La struttura dell’uscita rispecchia quella del libro. Il romanzo è circolare e profetico: si apre su una fucilazione ricordata dal futuro e si chiude sulla lettura del proprio manoscritto mentre il vento cancella il paese. Staccare il gran finale dal resto riproduce quella fatalità nel calendario: la storia non sale verso un climax, scivola, inevitabile, verso una data già scritta. Ciò che questi ultimi episodi chiedono agli attori è diverso da ciò che chiedeva la prima parte. I nomi si ripetono nella stirpe — un altro Aureliano, un altro José Arcadio — e gli interpreti devono far sembrare destino, e non coincidenza, i tratti ereditati, perché lo spettatore senta la famiglia chiudersi su se stessa.

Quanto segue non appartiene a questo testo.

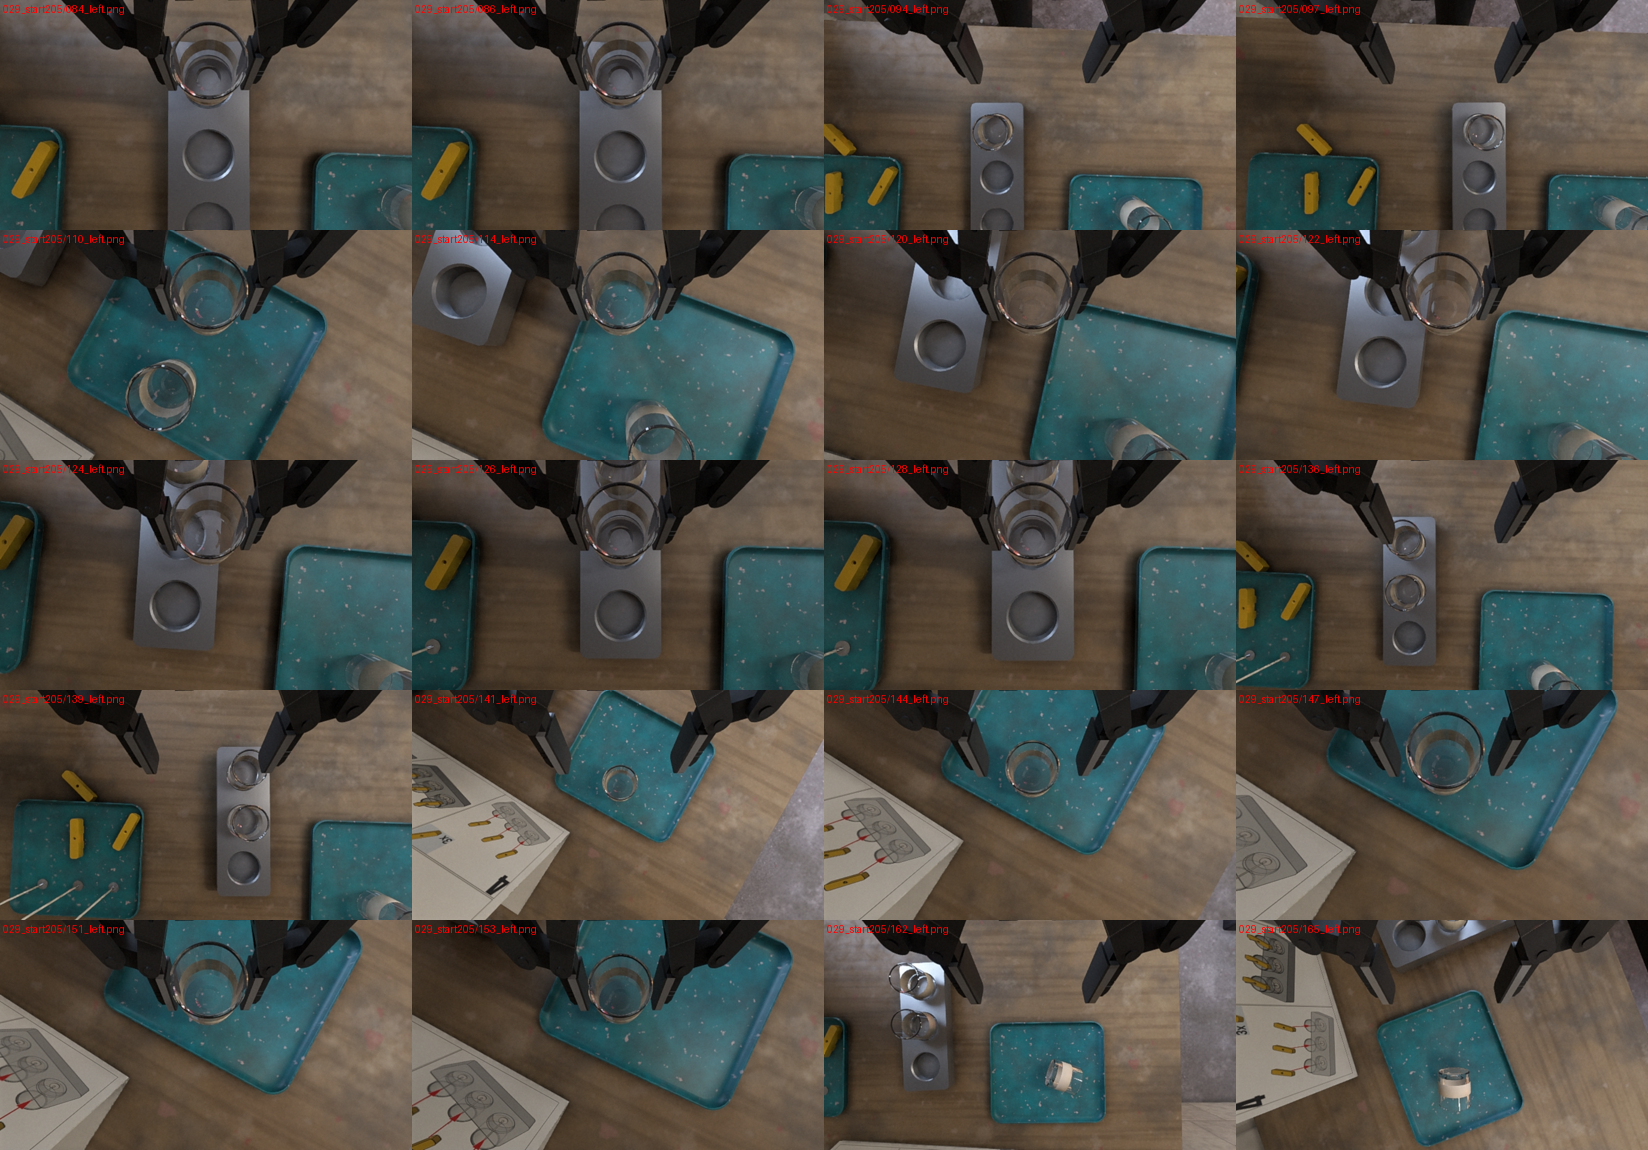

Sotto il dramma familiare c’è la ragione per cui il romanzo funziona ancora come testo nazionale. La storia di Macondo è quella della Colombia condensata in mito: i cicli di guerra civile, una compagnia straniera che estrae ricchezza e lascia violenza, un’amnesia ufficiale che cancella un massacro dai registri mentre i sopravvissuti lo ricordano. La domanda che il finale lascia aperta è se quella ripetizione sia destino o diagnosi: se un popolo che vede messo in scena per intero il proprio mito dell’eterno ritorno possa leggerlo come un avvertimento per spezzare il ciclo, o se nominare lo schema sia soltanto un altro modo di accettarlo. La serie non può rispondere. Può solo mettere in scena la profezia e restituire la lettura allo spettatore, che è esattamente ciò che fa il libro.

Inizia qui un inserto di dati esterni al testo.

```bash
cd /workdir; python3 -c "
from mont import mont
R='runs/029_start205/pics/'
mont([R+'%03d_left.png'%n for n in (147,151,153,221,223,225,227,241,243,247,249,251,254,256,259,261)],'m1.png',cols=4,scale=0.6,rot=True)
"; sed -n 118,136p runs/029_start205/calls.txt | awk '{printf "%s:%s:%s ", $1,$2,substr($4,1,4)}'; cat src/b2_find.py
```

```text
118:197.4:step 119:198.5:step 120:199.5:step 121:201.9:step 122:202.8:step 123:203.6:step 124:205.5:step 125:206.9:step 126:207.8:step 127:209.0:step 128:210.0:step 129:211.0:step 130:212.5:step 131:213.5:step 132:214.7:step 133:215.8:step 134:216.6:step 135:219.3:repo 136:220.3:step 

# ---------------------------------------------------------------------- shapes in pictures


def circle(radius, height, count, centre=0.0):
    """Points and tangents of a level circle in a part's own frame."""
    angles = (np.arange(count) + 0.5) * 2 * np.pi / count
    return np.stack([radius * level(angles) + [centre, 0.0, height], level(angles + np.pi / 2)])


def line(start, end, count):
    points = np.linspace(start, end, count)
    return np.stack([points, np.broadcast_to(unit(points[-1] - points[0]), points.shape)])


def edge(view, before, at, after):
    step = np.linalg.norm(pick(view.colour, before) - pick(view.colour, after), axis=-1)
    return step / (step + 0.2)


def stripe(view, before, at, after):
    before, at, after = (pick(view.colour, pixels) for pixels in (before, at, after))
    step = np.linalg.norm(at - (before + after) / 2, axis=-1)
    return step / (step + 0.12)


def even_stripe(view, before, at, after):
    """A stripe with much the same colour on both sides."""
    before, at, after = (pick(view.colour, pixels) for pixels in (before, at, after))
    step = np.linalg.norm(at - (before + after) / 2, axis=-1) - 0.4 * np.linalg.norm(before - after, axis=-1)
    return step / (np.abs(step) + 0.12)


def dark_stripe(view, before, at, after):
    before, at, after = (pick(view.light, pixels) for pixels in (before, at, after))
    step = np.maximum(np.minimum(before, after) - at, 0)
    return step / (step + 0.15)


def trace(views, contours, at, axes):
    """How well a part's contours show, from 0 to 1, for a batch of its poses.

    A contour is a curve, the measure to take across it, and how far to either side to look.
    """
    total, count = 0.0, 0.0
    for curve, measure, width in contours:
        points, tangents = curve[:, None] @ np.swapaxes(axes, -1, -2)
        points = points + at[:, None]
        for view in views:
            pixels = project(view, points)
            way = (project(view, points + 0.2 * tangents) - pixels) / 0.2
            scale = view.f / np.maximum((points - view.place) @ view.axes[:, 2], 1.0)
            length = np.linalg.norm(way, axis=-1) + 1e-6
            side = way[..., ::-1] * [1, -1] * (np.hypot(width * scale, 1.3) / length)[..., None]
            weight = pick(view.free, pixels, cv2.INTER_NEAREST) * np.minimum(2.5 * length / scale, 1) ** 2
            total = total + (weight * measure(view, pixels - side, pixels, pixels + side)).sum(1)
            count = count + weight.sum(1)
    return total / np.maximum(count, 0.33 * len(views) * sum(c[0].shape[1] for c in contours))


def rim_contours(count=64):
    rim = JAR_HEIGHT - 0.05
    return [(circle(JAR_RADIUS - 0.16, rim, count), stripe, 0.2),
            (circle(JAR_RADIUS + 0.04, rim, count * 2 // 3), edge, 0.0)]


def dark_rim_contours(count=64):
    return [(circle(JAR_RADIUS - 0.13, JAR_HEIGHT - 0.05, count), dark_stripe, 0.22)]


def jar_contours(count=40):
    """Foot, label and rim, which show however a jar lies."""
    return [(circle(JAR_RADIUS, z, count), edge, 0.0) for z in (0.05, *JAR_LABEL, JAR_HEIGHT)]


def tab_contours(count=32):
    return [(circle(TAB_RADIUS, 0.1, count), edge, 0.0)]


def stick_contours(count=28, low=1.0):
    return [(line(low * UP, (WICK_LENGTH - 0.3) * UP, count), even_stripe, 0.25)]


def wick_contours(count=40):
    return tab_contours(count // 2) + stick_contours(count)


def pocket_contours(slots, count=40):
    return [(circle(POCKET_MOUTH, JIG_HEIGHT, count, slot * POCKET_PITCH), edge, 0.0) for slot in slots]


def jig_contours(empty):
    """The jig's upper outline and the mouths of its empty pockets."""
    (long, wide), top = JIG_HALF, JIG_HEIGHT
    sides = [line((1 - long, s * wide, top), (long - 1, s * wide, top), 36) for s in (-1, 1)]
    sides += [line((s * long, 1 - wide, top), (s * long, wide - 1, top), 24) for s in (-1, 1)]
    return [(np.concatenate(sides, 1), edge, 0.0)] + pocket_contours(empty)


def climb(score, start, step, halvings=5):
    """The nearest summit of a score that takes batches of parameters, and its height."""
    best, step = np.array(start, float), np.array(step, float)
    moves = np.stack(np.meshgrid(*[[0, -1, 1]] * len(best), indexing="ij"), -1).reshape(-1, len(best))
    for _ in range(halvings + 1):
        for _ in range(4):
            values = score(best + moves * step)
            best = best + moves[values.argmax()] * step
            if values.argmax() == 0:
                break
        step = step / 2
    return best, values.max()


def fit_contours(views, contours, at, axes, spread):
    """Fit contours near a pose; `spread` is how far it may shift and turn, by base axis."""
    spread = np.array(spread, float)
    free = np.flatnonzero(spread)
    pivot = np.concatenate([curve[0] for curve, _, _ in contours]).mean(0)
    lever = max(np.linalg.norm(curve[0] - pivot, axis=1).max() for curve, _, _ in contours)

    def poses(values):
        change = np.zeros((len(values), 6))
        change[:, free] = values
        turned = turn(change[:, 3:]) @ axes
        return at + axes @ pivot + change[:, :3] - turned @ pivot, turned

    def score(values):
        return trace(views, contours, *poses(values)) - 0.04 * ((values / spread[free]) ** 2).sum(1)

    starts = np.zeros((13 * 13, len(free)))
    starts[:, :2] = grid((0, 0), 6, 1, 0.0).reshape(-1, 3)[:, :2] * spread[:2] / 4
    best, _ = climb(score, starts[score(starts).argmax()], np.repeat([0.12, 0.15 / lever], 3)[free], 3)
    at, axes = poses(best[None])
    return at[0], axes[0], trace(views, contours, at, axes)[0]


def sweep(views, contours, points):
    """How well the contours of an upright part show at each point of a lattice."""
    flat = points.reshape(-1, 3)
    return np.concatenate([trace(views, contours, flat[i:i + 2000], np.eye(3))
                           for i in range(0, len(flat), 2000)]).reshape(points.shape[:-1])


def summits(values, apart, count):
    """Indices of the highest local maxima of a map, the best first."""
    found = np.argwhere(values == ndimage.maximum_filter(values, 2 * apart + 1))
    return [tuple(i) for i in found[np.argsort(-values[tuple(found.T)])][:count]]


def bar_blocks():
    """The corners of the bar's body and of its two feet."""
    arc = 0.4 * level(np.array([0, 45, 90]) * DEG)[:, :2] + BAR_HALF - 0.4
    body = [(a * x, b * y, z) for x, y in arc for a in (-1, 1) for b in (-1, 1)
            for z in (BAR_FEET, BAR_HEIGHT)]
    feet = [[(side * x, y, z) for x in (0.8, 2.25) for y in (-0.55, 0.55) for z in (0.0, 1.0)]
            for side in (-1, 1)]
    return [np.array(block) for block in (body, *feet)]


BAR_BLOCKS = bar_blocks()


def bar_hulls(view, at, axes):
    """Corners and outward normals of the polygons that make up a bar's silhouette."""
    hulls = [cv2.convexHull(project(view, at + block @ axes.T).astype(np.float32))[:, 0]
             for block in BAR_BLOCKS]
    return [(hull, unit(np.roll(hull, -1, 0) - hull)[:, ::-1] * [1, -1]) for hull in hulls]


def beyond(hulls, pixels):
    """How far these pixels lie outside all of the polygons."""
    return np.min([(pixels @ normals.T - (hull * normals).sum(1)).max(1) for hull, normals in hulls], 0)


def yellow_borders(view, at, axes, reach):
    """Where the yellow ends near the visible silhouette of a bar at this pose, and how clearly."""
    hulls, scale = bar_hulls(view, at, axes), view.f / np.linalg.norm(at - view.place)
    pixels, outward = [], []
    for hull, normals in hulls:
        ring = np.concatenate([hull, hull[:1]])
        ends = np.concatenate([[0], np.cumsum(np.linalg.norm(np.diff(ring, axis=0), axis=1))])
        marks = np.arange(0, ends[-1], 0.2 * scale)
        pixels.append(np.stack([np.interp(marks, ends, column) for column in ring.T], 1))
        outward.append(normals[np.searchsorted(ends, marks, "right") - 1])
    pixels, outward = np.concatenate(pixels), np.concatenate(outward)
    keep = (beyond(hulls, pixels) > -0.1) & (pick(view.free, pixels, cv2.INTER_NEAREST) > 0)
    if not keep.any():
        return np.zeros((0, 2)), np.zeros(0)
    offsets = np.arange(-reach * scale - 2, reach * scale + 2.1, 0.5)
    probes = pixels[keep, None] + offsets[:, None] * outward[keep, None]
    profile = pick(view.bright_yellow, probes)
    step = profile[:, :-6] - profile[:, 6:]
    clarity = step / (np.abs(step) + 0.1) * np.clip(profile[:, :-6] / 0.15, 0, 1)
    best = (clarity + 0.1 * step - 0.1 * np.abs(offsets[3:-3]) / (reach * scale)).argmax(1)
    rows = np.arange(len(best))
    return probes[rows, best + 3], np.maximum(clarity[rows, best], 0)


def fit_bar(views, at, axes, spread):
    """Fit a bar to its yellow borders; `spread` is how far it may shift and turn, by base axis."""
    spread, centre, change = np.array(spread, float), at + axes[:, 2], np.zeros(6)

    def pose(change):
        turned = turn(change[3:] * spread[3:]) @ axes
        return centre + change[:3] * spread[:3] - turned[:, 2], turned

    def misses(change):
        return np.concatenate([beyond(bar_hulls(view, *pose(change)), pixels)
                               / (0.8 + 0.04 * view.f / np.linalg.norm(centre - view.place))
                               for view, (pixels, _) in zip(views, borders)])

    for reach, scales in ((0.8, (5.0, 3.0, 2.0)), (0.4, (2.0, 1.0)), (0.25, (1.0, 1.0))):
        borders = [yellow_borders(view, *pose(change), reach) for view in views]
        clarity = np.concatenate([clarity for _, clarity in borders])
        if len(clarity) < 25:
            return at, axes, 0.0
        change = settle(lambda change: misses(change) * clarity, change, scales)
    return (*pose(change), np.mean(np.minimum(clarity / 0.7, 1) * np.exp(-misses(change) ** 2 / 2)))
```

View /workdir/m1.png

The women of Macondo face a soldier at gunpoint in One Hundred Years of Solitude Season 2
Cien Años de Soledad S2. Cr. Courtesy of Netflix

Per Netflix la logica si legge senza sforzo: distendere un titolo in spagnolo lungo un mese di conversazione lo tratta come un evento globale e non come una voce regionale del catalogo, la stessa strategia con cui la piattaforma ha trasformato il prestigio in lingua non inglese in attenzione mondiale. Per il cinema colombiano la posta va oltre le visualizzazioni: è il paese che porta sullo schermo il suo romanzo fondativo, alle proprie condizioni, davanti al pubblico più vasto che raggiungerà mai, senza cedere la lingua, le location o la paternità dell’opera. Il finale che García Márquez ebbe paura di consegnare è diventato ciò su cui l’intero progetto verrà giudicato — proprio il punto in cui una storia su una famiglia incapace di sfuggire alla propria profezia doveva arrivare.

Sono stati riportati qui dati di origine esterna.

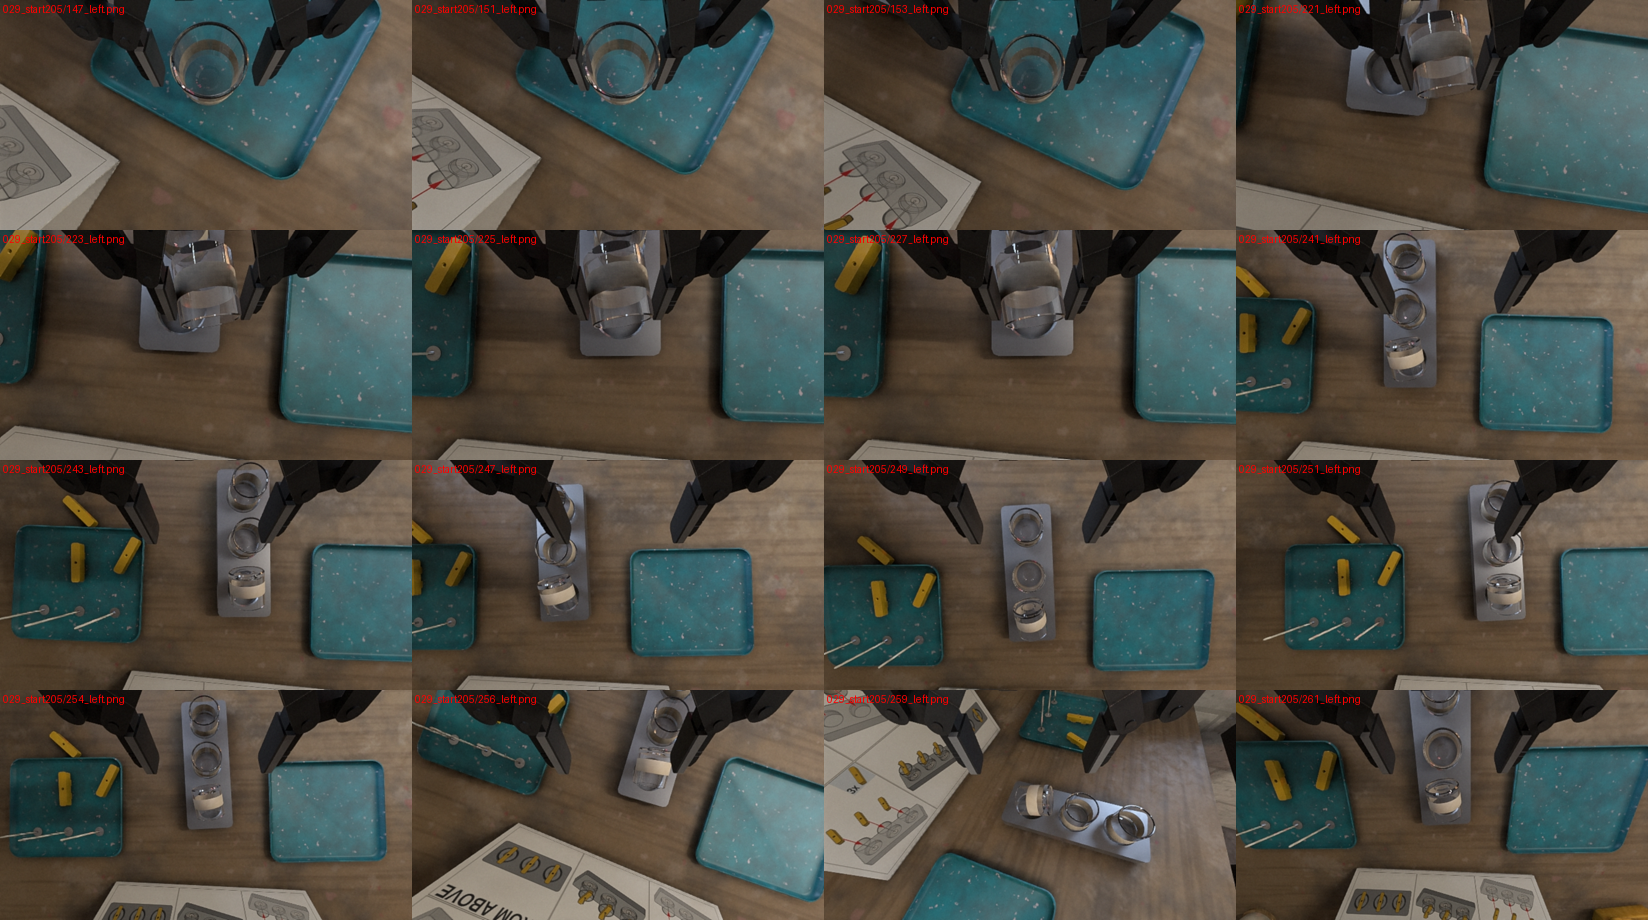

La stagione conclusiva di Cent’anni di solitudine arriva su Netflix in due ondate: sette episodi il 5 agosto 2026 e il gran finale, di durata vicina a un lungometraggio e diretto da Laura Mora, il 26 agosto, a completare l’adattamento in sedici episodi. La serie è disponibile in spagnolo e wayuu, con sottotitoli e doppiaggi nei mercati Netflix.